Angola, como um país “maioritariamente jovem”, sublinha João Lourenço, “lida com problemas de acesso à educação, mas também de acesso ao mercado de trabalho após a formação”, pelo que se afigura “crucial redirecionar a oferta formativa para o mercado de trabalho”.
“A reforma que temos implementado no ensino técnico e profissional visa atender esta visão. Estamos a aumentar o número de instituições de ensino técnico e profissional para atender cada vez mais alunos”, explicou.
A rede de centros de formação profissional começou a evoluir especialmente em 1998, chegando hoje a uma oferta formativa diversificada que contempla mais de 305 especialidades em áreas como artes e ofícios, agricultura, administração e serviços, turismo, tecnologia, informática e construção civil.
“A adequação da formação às necessidades reais do mercado é um dos grandes desafios identificados.
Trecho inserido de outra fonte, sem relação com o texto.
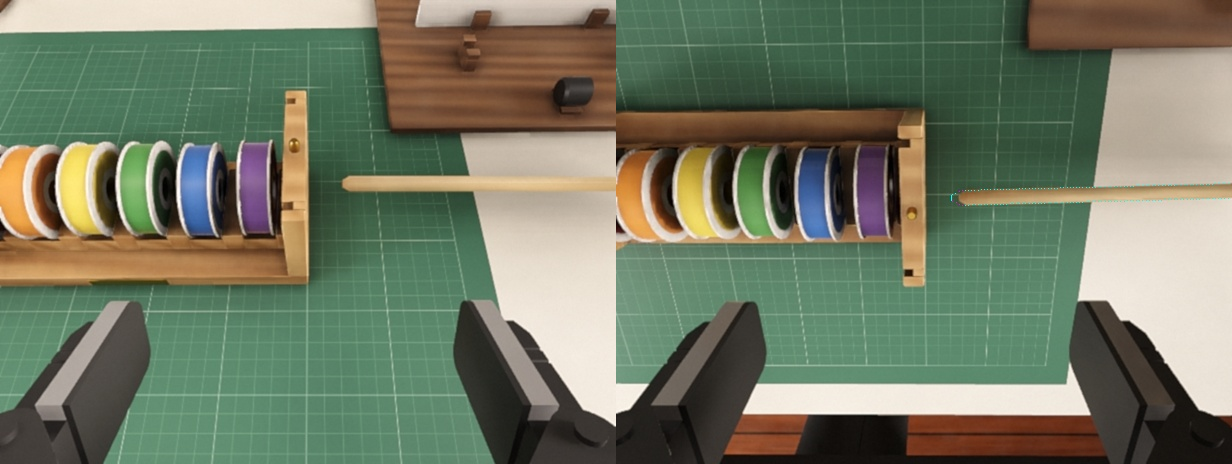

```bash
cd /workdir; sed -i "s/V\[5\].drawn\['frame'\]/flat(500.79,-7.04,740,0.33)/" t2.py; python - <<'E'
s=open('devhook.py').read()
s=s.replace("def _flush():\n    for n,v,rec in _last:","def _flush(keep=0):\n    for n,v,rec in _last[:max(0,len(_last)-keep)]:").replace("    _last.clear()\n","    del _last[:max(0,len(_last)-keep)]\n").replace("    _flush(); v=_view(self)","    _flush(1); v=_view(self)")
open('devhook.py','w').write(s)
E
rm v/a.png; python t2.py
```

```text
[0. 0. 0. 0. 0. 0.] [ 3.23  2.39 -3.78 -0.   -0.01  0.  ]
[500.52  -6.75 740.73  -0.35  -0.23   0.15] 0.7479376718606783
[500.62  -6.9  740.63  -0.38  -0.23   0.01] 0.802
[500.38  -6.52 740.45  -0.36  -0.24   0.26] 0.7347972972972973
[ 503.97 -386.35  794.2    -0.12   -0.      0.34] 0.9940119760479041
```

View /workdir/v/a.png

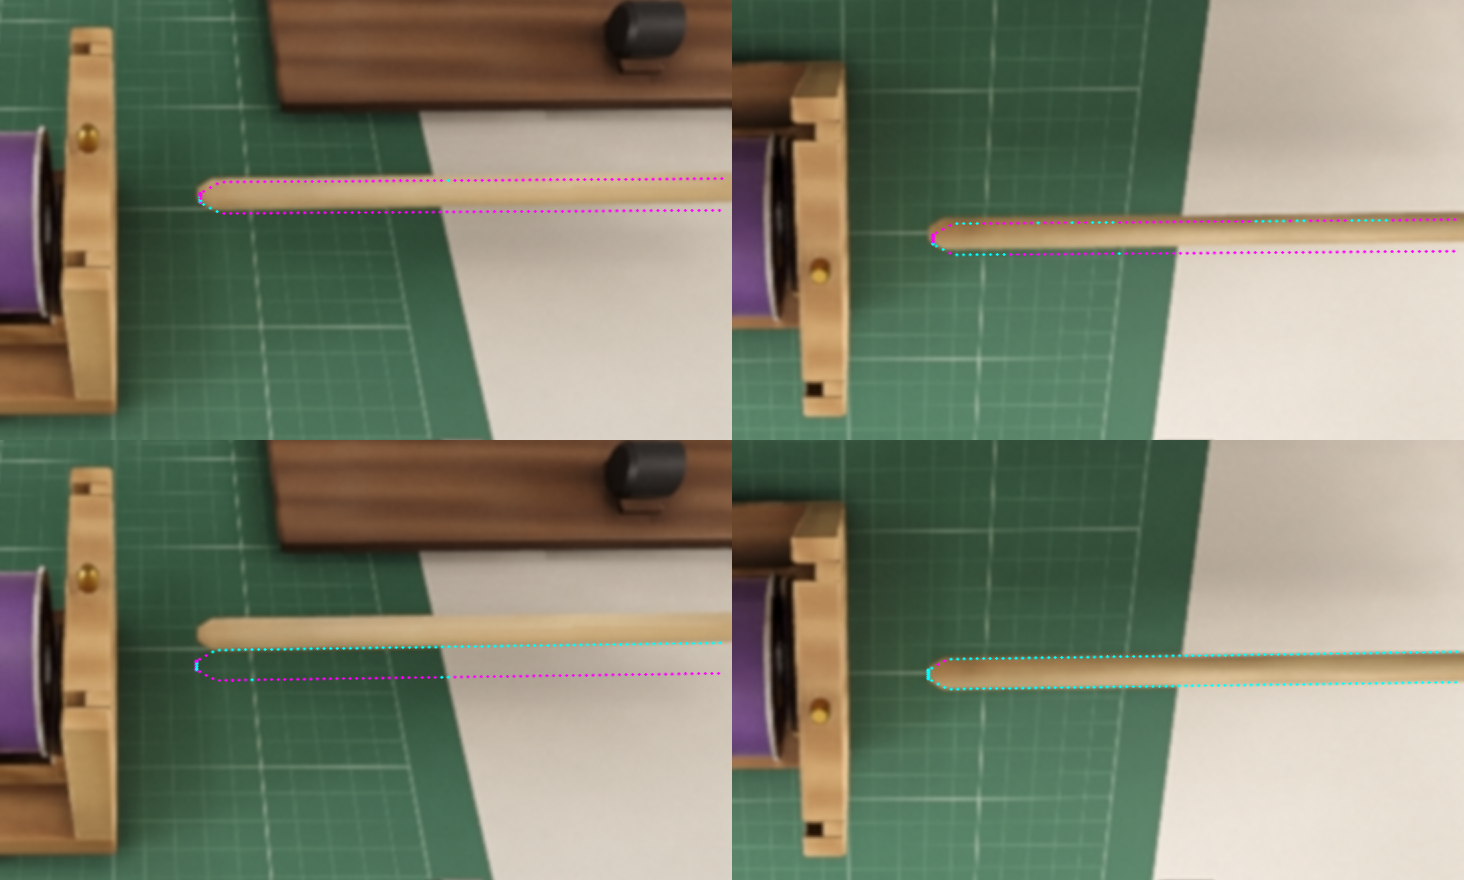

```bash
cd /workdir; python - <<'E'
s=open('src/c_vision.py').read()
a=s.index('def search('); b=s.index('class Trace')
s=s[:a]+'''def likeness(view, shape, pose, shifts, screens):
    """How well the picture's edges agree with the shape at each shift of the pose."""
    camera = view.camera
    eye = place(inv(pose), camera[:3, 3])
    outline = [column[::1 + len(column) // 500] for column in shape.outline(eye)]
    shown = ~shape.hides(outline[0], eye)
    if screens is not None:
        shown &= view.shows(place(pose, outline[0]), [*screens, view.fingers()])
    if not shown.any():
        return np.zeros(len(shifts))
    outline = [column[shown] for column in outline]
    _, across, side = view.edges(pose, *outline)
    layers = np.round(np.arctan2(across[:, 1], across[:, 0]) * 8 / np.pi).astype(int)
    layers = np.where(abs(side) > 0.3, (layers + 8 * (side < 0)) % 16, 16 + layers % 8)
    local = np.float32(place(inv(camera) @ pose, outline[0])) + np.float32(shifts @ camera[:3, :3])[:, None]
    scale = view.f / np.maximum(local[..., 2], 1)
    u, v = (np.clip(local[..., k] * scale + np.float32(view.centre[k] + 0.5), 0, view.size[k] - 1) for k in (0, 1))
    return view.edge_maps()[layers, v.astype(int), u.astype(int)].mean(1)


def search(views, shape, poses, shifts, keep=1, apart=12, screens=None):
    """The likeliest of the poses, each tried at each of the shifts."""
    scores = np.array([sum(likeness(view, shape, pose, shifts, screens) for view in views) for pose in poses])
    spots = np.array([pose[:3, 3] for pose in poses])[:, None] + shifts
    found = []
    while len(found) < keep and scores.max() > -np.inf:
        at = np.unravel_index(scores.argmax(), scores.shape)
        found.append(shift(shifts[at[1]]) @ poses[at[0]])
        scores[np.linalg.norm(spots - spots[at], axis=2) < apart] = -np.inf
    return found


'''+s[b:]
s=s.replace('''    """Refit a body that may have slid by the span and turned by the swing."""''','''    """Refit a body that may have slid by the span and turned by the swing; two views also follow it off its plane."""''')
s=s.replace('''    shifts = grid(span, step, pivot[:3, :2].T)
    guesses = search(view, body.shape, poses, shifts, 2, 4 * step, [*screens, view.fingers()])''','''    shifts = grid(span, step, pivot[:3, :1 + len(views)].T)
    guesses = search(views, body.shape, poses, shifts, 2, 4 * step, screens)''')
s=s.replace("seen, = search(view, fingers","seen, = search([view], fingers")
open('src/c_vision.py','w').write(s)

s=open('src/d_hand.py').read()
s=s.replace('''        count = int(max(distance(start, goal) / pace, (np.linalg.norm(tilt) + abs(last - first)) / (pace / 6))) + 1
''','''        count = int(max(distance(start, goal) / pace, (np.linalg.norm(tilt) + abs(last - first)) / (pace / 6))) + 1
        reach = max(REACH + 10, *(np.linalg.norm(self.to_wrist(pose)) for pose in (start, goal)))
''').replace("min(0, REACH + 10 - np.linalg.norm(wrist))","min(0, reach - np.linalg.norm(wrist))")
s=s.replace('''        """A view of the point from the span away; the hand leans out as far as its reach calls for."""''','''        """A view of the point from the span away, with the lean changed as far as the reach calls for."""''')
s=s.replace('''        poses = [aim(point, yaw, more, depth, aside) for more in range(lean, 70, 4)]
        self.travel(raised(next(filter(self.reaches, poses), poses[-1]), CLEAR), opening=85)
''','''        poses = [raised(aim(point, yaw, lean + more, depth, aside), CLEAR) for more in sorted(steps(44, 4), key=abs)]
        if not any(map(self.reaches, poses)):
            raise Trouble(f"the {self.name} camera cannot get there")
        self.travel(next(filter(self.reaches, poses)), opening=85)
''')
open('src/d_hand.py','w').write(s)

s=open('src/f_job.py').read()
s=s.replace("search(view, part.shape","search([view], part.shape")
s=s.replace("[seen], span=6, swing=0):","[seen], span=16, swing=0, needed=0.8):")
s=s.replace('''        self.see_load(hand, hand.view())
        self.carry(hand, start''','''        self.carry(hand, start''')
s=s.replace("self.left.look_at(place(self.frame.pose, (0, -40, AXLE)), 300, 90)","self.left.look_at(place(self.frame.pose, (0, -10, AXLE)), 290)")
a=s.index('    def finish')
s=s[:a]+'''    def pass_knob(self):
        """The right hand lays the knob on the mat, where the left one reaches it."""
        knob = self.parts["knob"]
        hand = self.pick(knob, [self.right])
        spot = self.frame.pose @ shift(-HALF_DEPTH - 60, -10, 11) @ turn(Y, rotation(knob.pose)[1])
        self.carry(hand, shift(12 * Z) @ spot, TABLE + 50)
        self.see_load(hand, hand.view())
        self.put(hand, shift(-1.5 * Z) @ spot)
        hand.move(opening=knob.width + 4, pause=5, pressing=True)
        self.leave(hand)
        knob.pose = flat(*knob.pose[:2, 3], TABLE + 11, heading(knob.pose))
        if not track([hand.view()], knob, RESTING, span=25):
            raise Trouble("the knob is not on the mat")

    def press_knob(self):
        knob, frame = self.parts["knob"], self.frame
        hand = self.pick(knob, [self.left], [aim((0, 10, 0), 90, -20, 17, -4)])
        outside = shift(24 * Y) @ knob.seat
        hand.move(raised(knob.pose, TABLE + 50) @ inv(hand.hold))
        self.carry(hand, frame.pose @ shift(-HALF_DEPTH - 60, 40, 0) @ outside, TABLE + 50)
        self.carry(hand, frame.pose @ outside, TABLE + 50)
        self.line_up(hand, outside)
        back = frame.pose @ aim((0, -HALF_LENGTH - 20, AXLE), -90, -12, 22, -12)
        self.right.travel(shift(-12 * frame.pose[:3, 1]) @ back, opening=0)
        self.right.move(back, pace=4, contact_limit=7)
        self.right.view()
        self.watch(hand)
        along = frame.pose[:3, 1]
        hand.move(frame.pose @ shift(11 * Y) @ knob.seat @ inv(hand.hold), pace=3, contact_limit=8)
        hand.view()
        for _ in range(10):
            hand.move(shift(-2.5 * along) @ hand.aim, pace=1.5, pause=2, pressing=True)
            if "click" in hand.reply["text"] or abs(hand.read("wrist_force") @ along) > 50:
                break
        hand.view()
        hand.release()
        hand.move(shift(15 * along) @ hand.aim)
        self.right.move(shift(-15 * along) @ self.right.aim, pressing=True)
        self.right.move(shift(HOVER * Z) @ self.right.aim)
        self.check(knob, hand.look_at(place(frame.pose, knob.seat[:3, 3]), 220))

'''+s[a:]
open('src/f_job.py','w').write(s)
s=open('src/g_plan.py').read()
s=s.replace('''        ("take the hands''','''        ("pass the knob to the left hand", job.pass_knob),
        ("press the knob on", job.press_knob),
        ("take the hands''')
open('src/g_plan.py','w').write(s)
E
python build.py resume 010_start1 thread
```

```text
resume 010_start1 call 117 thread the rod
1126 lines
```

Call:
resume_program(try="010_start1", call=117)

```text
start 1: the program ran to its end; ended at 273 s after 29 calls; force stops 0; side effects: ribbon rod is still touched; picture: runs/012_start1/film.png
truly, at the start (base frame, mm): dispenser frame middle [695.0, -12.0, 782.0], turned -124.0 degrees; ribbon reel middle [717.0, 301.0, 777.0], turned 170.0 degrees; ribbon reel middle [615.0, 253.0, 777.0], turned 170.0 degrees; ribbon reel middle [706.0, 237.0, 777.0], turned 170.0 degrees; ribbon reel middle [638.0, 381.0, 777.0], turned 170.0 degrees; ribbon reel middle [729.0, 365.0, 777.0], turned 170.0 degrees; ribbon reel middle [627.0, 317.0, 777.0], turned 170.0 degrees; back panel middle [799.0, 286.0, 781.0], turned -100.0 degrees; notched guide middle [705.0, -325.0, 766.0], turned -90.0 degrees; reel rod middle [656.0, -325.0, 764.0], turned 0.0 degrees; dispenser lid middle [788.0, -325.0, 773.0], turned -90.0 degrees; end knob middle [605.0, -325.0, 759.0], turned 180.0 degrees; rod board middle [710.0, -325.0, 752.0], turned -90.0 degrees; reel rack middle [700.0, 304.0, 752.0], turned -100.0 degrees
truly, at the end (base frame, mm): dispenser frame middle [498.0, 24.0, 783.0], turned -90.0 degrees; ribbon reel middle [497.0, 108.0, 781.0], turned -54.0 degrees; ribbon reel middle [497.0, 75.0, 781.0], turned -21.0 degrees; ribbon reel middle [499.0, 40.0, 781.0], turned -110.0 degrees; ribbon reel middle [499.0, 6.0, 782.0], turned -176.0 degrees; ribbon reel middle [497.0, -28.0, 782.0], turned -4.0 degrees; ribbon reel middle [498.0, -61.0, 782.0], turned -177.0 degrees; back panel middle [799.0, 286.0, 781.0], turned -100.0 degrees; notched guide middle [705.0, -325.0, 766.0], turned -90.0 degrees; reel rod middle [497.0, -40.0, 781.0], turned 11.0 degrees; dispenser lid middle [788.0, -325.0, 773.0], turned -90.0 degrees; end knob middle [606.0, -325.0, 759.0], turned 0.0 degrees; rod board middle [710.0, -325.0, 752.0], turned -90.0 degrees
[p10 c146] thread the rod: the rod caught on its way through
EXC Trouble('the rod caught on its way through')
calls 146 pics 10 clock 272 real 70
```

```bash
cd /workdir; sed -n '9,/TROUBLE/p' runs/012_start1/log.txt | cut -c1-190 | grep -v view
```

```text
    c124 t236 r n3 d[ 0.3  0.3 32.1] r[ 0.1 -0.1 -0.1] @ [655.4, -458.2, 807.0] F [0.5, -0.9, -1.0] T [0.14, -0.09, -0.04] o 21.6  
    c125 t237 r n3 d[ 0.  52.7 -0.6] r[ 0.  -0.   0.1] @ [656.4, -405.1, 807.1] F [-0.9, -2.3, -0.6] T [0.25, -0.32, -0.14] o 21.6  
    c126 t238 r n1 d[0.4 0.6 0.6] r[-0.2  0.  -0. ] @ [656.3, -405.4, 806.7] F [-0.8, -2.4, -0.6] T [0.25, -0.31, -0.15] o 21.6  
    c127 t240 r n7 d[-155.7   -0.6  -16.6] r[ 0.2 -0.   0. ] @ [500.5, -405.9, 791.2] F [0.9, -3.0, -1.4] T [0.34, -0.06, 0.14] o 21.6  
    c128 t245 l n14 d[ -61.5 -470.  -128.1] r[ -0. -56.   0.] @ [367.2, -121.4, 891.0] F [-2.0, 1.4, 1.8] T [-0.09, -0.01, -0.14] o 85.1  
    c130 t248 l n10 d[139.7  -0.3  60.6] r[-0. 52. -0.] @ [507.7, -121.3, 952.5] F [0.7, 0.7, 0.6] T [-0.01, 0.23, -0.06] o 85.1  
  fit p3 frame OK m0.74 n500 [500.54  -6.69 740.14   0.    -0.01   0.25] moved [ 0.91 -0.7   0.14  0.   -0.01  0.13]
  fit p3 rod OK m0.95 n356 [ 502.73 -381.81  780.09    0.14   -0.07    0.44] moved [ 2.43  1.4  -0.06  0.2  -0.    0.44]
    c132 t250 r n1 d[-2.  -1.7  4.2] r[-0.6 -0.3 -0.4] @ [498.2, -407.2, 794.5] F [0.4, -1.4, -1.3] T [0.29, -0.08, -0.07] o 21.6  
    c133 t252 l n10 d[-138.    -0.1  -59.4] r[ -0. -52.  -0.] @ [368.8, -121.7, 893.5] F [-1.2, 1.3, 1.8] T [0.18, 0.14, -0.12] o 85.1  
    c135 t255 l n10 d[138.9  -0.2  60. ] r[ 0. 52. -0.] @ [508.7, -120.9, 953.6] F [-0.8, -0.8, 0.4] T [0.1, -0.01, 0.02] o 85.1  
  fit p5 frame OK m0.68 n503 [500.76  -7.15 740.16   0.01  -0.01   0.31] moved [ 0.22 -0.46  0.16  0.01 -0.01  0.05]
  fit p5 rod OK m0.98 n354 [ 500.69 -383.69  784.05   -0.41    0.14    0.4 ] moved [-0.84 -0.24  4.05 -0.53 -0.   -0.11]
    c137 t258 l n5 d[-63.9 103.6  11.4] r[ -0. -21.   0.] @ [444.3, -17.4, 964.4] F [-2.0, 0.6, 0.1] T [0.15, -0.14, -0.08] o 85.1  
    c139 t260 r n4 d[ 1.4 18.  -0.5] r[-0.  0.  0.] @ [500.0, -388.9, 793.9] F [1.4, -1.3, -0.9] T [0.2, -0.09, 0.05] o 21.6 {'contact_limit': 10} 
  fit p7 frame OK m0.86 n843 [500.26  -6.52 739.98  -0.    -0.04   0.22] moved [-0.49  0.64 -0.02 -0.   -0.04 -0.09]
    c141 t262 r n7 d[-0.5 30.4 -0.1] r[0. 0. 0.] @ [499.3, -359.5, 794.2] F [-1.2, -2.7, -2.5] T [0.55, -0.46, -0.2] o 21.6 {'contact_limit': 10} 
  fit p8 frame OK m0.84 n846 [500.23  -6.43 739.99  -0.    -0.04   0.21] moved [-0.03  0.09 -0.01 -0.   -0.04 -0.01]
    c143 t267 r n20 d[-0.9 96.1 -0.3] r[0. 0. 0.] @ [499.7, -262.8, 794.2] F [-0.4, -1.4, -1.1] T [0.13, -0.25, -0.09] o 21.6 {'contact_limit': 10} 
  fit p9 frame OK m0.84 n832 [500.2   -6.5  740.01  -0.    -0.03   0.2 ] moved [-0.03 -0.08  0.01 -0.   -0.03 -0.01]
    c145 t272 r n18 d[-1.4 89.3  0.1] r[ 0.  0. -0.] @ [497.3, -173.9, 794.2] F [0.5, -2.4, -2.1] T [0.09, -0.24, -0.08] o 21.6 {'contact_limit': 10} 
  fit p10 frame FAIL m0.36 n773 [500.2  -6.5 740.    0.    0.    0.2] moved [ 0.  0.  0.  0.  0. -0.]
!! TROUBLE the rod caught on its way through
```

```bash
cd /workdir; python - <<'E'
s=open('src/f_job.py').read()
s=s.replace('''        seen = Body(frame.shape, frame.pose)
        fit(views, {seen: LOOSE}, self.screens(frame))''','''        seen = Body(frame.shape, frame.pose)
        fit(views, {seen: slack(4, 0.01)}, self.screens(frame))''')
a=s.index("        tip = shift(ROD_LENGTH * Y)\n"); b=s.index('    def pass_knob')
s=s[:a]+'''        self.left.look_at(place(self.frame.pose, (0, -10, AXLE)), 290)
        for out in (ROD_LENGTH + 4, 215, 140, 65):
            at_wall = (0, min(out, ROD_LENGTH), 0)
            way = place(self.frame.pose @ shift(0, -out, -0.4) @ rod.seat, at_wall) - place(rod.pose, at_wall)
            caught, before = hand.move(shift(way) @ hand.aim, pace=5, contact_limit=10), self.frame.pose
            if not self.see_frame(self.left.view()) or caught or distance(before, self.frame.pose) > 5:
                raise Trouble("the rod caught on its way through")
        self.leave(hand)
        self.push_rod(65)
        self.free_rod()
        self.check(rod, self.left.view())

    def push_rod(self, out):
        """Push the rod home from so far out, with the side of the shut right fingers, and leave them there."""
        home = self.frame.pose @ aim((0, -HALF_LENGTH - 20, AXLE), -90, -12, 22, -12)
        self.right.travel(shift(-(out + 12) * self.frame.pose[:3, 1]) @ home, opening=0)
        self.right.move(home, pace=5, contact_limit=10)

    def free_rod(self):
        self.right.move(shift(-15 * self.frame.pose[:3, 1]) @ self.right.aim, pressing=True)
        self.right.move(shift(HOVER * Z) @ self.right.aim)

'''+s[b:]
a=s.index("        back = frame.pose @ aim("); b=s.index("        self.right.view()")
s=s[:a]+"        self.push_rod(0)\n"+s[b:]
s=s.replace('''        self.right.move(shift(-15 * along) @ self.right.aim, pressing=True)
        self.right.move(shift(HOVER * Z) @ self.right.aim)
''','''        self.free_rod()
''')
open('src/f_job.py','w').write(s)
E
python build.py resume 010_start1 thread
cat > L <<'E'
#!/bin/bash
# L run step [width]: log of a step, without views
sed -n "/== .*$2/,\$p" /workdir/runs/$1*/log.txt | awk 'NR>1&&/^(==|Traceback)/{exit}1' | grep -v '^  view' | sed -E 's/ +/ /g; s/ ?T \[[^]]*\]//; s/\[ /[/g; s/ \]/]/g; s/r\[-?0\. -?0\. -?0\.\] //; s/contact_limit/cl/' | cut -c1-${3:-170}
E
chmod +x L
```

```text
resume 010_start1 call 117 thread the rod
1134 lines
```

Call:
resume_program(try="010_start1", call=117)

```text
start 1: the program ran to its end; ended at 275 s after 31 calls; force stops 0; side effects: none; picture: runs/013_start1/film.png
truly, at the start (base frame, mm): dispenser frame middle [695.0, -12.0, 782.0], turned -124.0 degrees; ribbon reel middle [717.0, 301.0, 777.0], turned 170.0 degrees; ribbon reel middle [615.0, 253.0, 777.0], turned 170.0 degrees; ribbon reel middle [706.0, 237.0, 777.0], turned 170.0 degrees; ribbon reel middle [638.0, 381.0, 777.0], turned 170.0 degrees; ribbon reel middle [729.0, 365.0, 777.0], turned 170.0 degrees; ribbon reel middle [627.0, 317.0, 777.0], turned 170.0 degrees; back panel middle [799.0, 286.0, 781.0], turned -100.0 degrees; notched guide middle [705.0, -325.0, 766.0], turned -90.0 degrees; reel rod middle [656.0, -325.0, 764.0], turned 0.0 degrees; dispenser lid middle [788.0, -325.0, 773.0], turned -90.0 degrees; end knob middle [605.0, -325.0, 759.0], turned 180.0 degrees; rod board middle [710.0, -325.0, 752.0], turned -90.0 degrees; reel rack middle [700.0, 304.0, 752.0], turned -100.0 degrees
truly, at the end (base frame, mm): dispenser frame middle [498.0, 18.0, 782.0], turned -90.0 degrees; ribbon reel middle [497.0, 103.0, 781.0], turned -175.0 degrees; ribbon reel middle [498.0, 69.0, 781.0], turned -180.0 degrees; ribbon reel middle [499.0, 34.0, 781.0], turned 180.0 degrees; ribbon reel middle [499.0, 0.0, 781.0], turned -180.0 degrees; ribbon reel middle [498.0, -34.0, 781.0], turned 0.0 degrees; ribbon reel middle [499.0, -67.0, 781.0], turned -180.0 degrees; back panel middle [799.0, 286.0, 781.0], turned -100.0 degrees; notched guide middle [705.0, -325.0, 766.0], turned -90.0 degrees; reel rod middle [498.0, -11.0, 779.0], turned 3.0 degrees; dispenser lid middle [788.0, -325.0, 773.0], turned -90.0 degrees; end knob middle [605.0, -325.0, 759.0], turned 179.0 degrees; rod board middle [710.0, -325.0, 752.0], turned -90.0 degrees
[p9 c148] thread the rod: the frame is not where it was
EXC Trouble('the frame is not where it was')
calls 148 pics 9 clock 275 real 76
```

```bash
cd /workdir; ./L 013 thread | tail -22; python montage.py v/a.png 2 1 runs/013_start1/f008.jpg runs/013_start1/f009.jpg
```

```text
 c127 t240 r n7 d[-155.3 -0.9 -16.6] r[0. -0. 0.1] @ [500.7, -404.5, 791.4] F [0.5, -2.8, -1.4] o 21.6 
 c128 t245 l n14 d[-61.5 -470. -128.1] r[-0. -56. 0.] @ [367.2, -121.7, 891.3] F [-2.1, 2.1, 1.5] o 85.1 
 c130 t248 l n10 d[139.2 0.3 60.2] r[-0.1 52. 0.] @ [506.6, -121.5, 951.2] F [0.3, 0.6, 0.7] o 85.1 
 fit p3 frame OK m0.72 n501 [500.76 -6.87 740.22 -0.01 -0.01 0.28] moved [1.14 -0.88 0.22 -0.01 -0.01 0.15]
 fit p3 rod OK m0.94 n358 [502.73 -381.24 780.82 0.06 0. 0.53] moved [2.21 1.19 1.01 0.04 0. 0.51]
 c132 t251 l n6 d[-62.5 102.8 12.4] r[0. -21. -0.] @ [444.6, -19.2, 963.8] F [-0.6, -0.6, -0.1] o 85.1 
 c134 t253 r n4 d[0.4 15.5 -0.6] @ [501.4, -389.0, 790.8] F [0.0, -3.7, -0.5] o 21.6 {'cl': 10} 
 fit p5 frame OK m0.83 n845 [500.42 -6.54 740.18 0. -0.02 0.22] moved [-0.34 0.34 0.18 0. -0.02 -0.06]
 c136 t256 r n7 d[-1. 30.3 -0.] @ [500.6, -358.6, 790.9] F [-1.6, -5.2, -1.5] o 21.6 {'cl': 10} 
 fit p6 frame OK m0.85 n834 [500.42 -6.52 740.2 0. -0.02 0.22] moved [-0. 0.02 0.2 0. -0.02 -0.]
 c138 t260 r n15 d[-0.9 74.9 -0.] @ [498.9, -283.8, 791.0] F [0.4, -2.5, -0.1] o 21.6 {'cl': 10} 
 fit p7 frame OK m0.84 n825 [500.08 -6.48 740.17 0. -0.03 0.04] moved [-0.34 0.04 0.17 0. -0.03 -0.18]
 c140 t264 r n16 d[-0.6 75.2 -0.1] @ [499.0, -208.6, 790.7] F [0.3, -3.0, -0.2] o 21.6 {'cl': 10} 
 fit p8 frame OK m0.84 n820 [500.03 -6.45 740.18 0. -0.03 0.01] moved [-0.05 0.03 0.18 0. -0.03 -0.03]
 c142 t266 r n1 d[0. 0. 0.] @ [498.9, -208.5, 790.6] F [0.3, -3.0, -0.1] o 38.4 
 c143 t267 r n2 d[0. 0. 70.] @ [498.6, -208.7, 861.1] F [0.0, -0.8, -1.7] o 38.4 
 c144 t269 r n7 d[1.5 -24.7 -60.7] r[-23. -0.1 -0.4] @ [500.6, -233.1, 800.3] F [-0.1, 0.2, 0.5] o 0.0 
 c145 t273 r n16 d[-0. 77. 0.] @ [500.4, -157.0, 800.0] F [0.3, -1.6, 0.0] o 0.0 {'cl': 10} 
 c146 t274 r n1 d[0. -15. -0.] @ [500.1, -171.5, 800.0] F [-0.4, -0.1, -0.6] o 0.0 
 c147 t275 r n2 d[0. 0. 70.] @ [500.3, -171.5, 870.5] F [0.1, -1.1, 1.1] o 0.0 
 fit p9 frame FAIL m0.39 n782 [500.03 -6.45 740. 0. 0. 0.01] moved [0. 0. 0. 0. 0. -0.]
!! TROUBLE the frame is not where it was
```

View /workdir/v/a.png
É nosso objetivo disponibilizarmos uma maior oferta formativa em domínios com maior potencial de absorção de mão de obra qualificada”, sublinhou.
Quanto ao emprego jovem – “um dos maiores desafios de países com um perfil etário bastante jovem”, – a realidade exige que todos os setores da economia “cresçam e gerem emprego de qualidade e bem remunerado para os jovens angolanos”. “Estamos a fomentar a geração de emprego por via do autoemprego.
Através do Fundo Nacional de Emprego de Angola (FUNEA), 26.932 cidadãos já beneficiaram de apoios no âmbito do Programa Jovens e Oportunidades de Bons Empregos em Angola (JOBE ANGOLA), que engloba estágios profissionais, microcrédito e oferta de kits profissionais.